« The Green Knight » de David Lowery – critique du Blanc Lapin

 

Résultat de recherche d'images pour "The Green Knight david lowery"

Sortie le 3 janvier sur Amazon Prime

David Lowery est l’un des réalisateur que je suis de très près car j’ai adoré « Les amants du Texas » et « A ghost Story » ou « The Old Man and The Gun », qui a marqué le dernier film de l’immense Robert Redford comme acteur.

« The Green Knight » est une adaptation d’un conte anglais où Sir Gauvain, chevalier de la table ronde, relève un défi que lui lance Le Chevalier Vert. Le curieux chevalier demande à ce qu’on le décapite. Contre cet « essai », il aura le droit lui aussi de tenter de décapiter le candidat un an plus tard. Sir Gauvain accepte et quitte son royaume un an après pour rejoindre Le Chevalier Vert.

Dev Patel incarne le rôle principal aux côtés de Alicia Vikander, Sean Harris et Joel Edgerton.

Disons le d’entrée, le film n’est pas facile d’accès en raison de choix radicaux du metteur en scène. D’abord il n’explique pas par un luxe de dialogues descriptifs qui est qui. On devine que le roi est Arthur par exemple et jamais son nom n’est prononcé. David Lowery invite donc le spectateur à se concentrer pour comprendre ce qui est très bien explicité mais pas présenté en énormes lettres.

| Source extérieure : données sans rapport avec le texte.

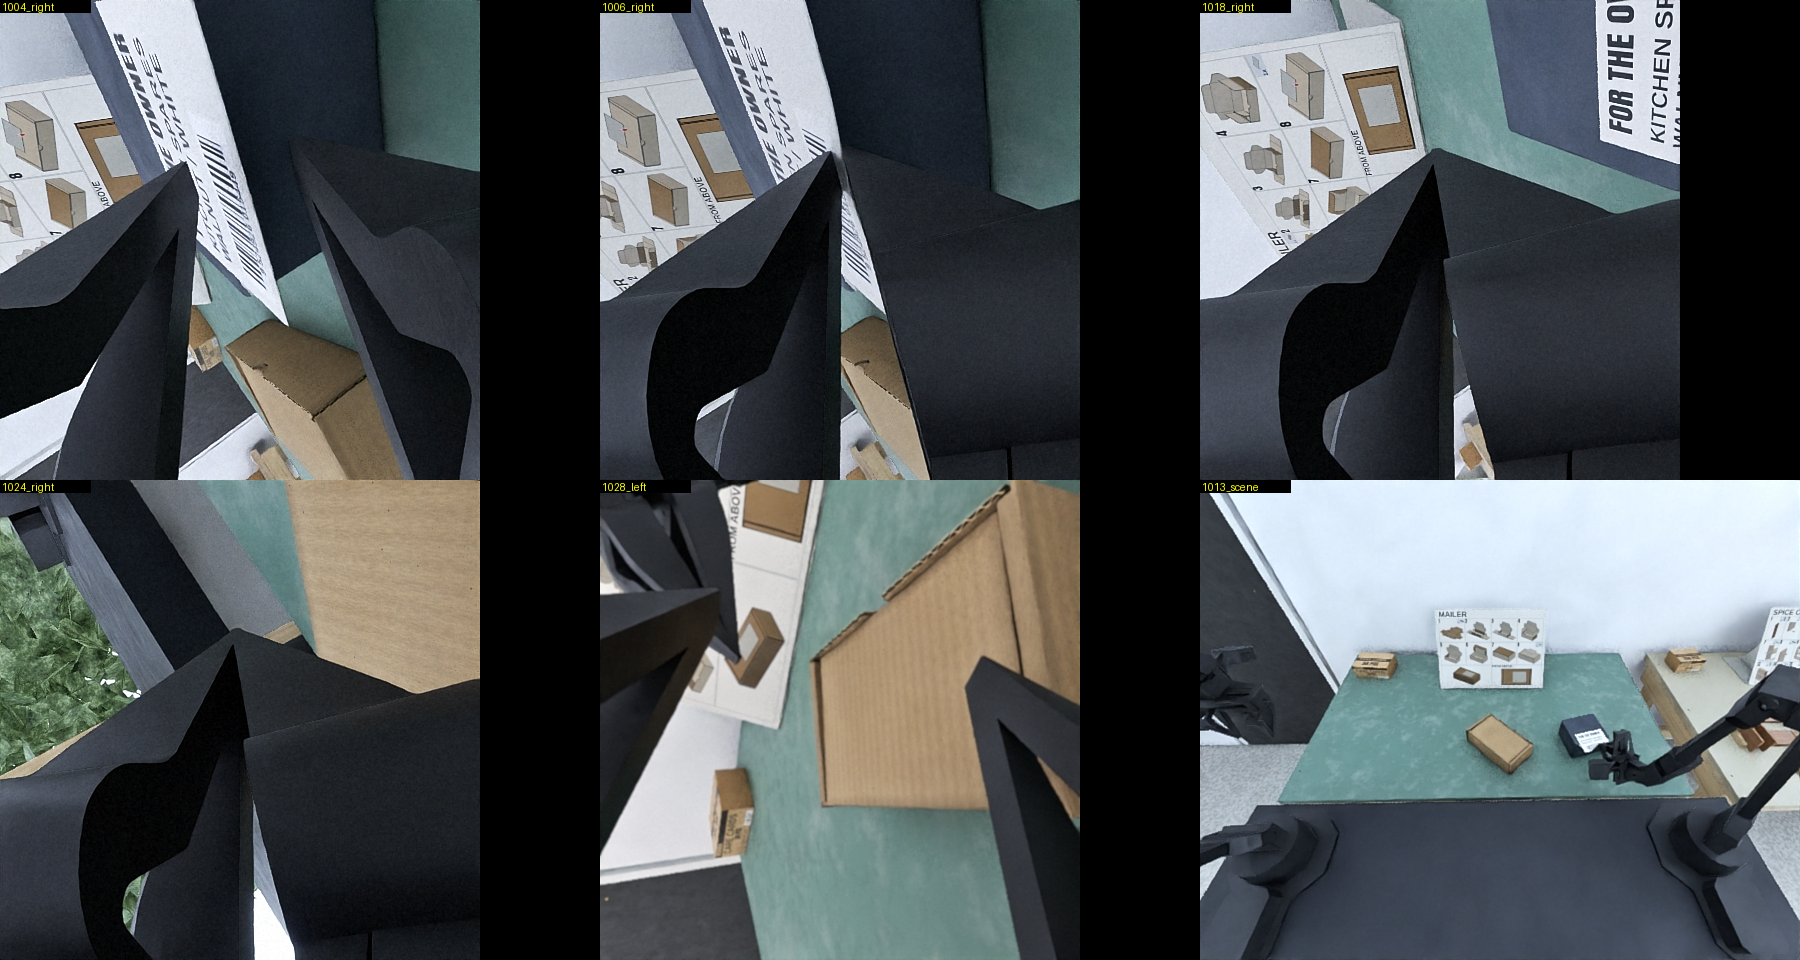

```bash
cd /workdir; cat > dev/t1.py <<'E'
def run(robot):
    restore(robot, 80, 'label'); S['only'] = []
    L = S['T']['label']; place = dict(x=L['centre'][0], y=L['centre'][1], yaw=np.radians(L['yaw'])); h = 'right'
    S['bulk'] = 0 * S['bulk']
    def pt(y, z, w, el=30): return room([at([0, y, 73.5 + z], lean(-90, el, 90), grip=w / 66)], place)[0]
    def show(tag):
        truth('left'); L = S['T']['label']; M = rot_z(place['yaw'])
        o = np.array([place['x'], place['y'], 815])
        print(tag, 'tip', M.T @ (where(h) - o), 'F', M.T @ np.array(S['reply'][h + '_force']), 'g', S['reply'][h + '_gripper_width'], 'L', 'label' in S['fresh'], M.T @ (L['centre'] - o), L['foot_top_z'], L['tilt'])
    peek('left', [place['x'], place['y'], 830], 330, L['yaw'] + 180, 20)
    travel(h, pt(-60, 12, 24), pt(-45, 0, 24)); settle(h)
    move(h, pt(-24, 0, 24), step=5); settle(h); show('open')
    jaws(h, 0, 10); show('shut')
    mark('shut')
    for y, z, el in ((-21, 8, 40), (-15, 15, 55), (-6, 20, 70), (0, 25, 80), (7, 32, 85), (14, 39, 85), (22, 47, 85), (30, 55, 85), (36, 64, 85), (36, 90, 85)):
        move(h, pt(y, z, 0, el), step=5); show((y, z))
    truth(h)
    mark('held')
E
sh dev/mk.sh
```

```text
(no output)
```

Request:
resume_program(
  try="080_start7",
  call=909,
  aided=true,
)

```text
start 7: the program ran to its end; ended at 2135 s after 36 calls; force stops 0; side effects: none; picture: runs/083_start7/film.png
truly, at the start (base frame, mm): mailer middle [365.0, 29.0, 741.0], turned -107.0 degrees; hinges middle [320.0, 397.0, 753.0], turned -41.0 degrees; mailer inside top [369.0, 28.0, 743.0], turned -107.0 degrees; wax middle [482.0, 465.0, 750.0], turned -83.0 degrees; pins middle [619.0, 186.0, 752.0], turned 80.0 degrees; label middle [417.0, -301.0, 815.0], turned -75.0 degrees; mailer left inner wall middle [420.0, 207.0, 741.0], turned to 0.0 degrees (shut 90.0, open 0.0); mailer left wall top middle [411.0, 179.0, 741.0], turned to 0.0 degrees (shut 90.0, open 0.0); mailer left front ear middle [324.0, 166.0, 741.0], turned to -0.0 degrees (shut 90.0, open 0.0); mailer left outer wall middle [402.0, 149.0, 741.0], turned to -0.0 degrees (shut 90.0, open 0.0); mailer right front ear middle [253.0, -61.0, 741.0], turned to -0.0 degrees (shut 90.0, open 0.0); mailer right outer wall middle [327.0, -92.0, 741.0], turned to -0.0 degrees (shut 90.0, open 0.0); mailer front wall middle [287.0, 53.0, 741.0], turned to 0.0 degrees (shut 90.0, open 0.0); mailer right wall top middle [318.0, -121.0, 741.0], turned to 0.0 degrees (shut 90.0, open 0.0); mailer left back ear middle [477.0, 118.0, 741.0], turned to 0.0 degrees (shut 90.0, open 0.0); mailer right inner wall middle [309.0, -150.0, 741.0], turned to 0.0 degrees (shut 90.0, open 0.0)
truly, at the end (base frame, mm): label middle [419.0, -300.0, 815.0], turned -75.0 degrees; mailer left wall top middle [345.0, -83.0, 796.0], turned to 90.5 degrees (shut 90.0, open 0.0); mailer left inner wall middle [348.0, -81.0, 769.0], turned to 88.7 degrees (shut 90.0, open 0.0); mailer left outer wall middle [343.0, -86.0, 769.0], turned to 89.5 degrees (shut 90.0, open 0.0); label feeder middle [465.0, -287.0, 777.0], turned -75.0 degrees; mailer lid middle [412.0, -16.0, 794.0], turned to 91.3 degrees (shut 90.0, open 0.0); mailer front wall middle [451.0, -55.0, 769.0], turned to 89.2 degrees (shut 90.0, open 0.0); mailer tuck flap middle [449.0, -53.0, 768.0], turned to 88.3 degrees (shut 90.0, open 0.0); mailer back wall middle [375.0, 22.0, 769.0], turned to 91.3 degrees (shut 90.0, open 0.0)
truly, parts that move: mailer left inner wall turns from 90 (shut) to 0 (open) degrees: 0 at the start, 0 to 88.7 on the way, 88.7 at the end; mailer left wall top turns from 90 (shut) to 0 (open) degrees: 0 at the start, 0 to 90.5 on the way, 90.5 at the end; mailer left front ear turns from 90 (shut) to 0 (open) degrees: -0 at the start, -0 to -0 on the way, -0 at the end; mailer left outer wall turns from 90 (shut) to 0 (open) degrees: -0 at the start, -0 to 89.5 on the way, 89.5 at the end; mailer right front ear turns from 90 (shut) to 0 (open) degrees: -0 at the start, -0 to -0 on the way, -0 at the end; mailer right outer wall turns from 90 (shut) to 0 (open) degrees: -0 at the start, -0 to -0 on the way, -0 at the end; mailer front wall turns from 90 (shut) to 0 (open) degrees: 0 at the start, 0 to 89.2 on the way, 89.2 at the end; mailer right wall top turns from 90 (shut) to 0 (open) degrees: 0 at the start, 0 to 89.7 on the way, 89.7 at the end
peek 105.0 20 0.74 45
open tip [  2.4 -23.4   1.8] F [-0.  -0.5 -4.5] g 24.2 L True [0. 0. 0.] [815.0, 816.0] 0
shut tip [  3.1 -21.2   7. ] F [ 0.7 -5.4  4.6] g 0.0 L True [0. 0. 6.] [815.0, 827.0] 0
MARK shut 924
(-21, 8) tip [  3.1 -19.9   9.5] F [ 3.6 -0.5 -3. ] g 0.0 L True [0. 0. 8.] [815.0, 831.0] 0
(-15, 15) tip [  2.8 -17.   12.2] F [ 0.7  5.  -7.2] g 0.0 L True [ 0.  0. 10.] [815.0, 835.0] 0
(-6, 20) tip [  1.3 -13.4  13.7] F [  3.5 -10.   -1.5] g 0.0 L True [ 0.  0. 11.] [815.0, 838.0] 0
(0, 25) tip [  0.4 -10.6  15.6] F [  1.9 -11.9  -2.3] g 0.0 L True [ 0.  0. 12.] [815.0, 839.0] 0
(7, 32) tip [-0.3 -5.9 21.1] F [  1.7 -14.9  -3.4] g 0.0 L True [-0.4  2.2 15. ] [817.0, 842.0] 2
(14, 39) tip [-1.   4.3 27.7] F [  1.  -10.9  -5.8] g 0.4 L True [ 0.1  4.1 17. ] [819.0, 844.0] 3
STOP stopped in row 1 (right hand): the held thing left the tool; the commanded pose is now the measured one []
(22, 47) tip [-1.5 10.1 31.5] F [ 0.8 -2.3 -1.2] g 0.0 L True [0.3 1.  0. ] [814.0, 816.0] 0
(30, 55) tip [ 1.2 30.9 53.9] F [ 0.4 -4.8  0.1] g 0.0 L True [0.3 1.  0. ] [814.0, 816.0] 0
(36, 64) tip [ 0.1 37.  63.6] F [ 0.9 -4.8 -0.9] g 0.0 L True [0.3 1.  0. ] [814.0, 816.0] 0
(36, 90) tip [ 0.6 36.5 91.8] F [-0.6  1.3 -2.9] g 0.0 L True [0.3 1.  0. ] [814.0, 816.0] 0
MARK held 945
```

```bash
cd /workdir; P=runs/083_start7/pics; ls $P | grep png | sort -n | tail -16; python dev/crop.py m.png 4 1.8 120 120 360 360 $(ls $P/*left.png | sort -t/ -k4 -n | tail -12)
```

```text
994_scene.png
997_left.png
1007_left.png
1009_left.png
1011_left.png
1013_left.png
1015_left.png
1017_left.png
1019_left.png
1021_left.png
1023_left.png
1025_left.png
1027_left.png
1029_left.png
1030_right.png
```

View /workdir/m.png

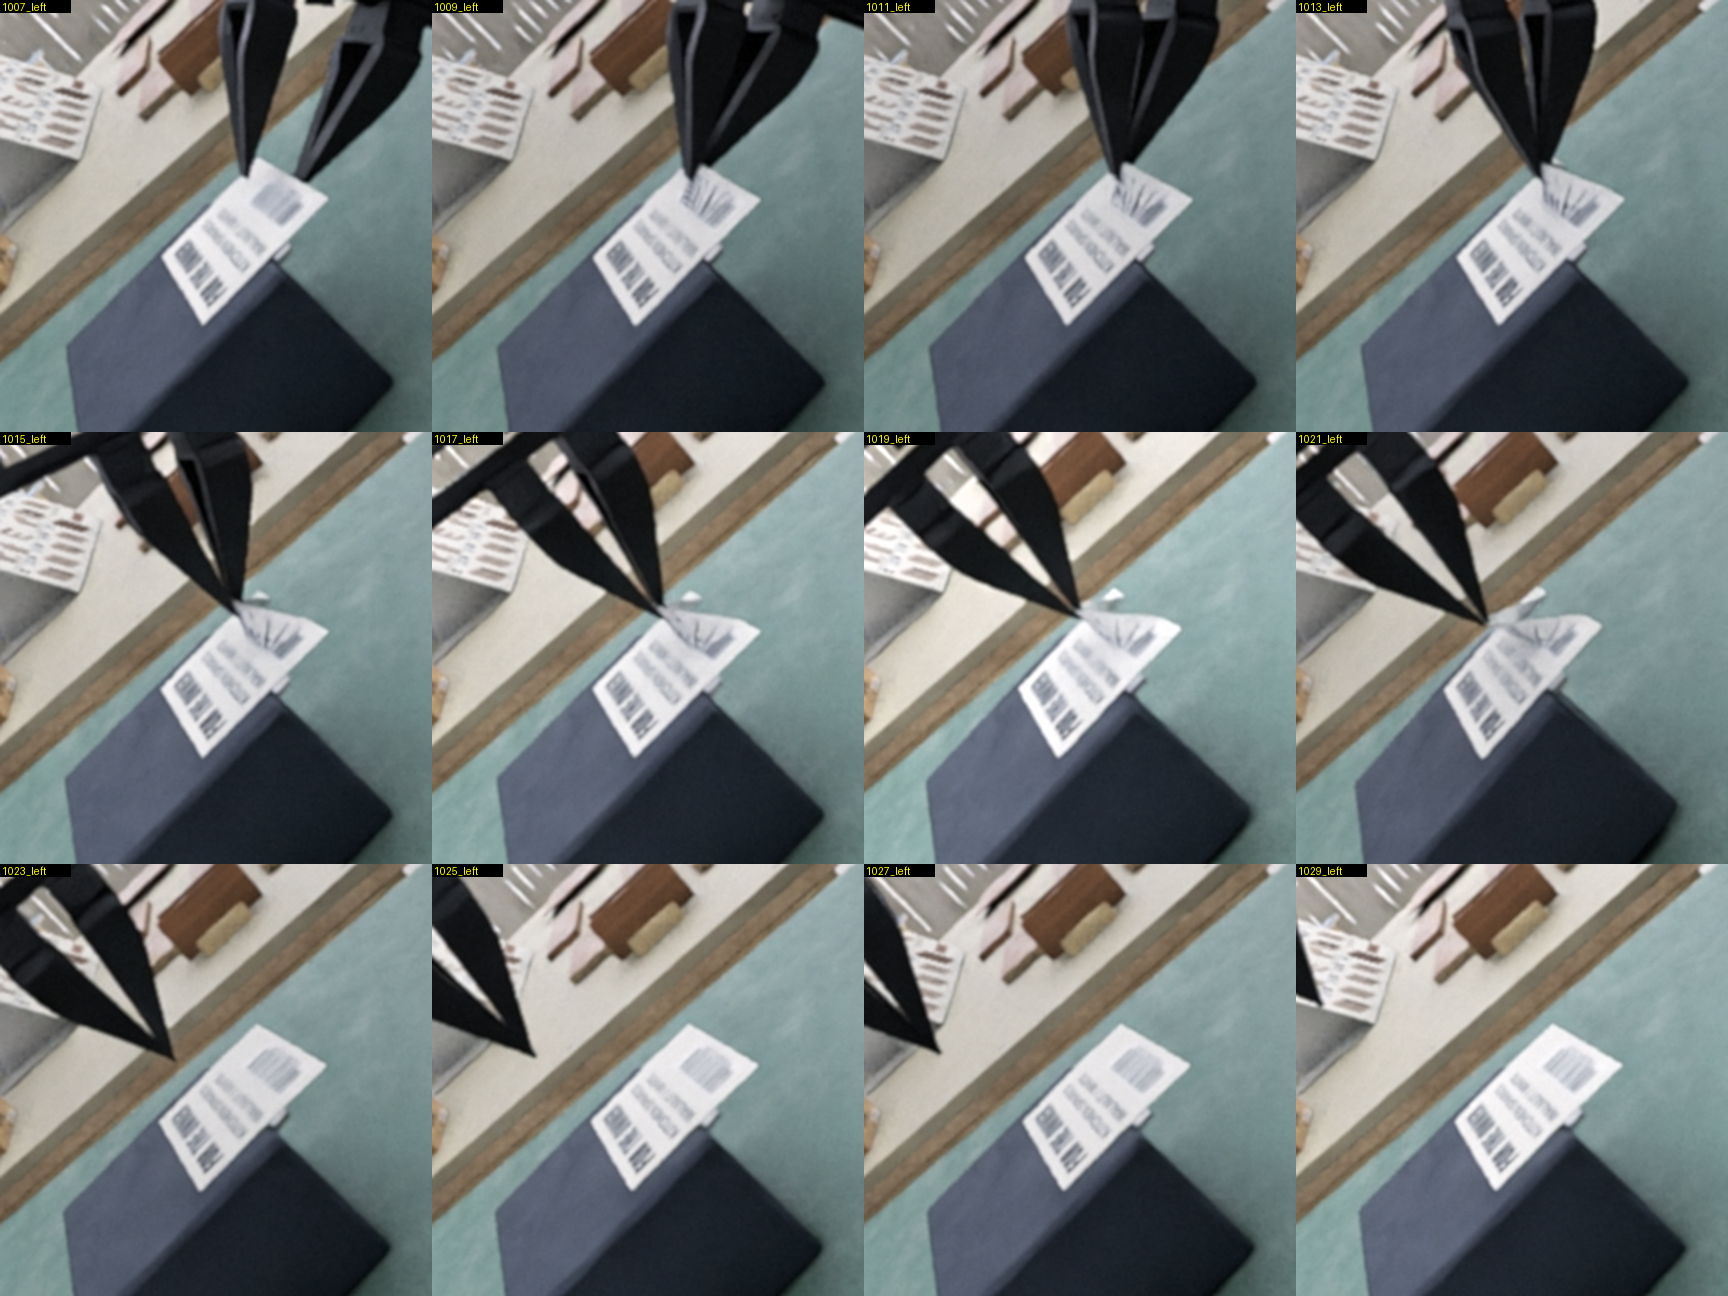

Ensuite le réalisateur opte pour une certaine lenteur qui va rebuter une bonne partie du public et le laisser sur le côté. On aime « The Green Knight » ou on le trouve chiant à mourir. C’est ce genre de film qui demande l’effort de s’immerger pour aimer.

Mais lorsque l’on fait cet effort, le résultat est très très bon.

Les images de Lowery et les effets spéciaux sont sublimes et sa vision de la légende arthurienne la plus novatrice et originale depuis Excalibur.

La lenteur est en fait là pour créer une situation quasi hypnotique par rapport aux somptueux décors et mettre en relief cet homme qui veut se créer une image, une histoire alors qu »il est lâche et couard et n’a son titre que parcequ’il est le neveu d’une légende.

Et tout le film va traiter de cette parabole d’un homme médiocre qui souhaite s’acheter une conduite pour mériter de siéger à la table ronde, au milieu de ces vieux chevaliers tous aussi célèbres les uns que les autres. Sauf qu’on est dans la fin d’un monde. Les exploits des chevaliers est derrière, loin derrière et David Lowery se moque en partie de notre société de l’image et du storytelling personnel d’instagrameur en adaptant cette sous histoire des légendes arthurienne. Il en tire d’ailleurs une morale à double fond excellente à la fin.

Le personnage n’a pas tellement de morale, il négocie son aide et n’a rien de chevaleresque, y compris avec la prostituée qui l’aime. Les épreuves qu’il traverse prennent tout leur sens dès lors qu’on comprend dès le début qui est ce personnage.

On va donc croiser des bandits, un fantôme, un renard qui parle, des géants dans une scène fascinante ou un château irréel perdu au milieu des bois.

Le film est donc extrêmement réussi et exigeant mais il est loin des codes d’Hollywood d’aujourd’hui et prend son temps pour atteindre un impact bien plus fort qu’un simple film de capes et d’épées. Là où aujourd’hui le divertissement est roi et l’action est indispensable pour remplir le vide scénaristique, ici le réalisateur assume qu’il n’y a pas 15 000 actions à la seconde et qu’il va falloir prendre le temps de réfléchir au parcours du personnage. La magie opère alors avec force à tel point que si vous aimez, vous repenserez au film pendant plusieurs jours tellement il est marquant et original.

On voit rarement un tel acte nihiliste dans un film, porté avec autant de recul sur le temps qui passe, la mort et les enjeux d’une vie réussie. Un film visuellement somptueux et philosophiquement profond.

C’est très rare, d’autant plus dans ce style de film tourné sur l’imaginaire et le conte.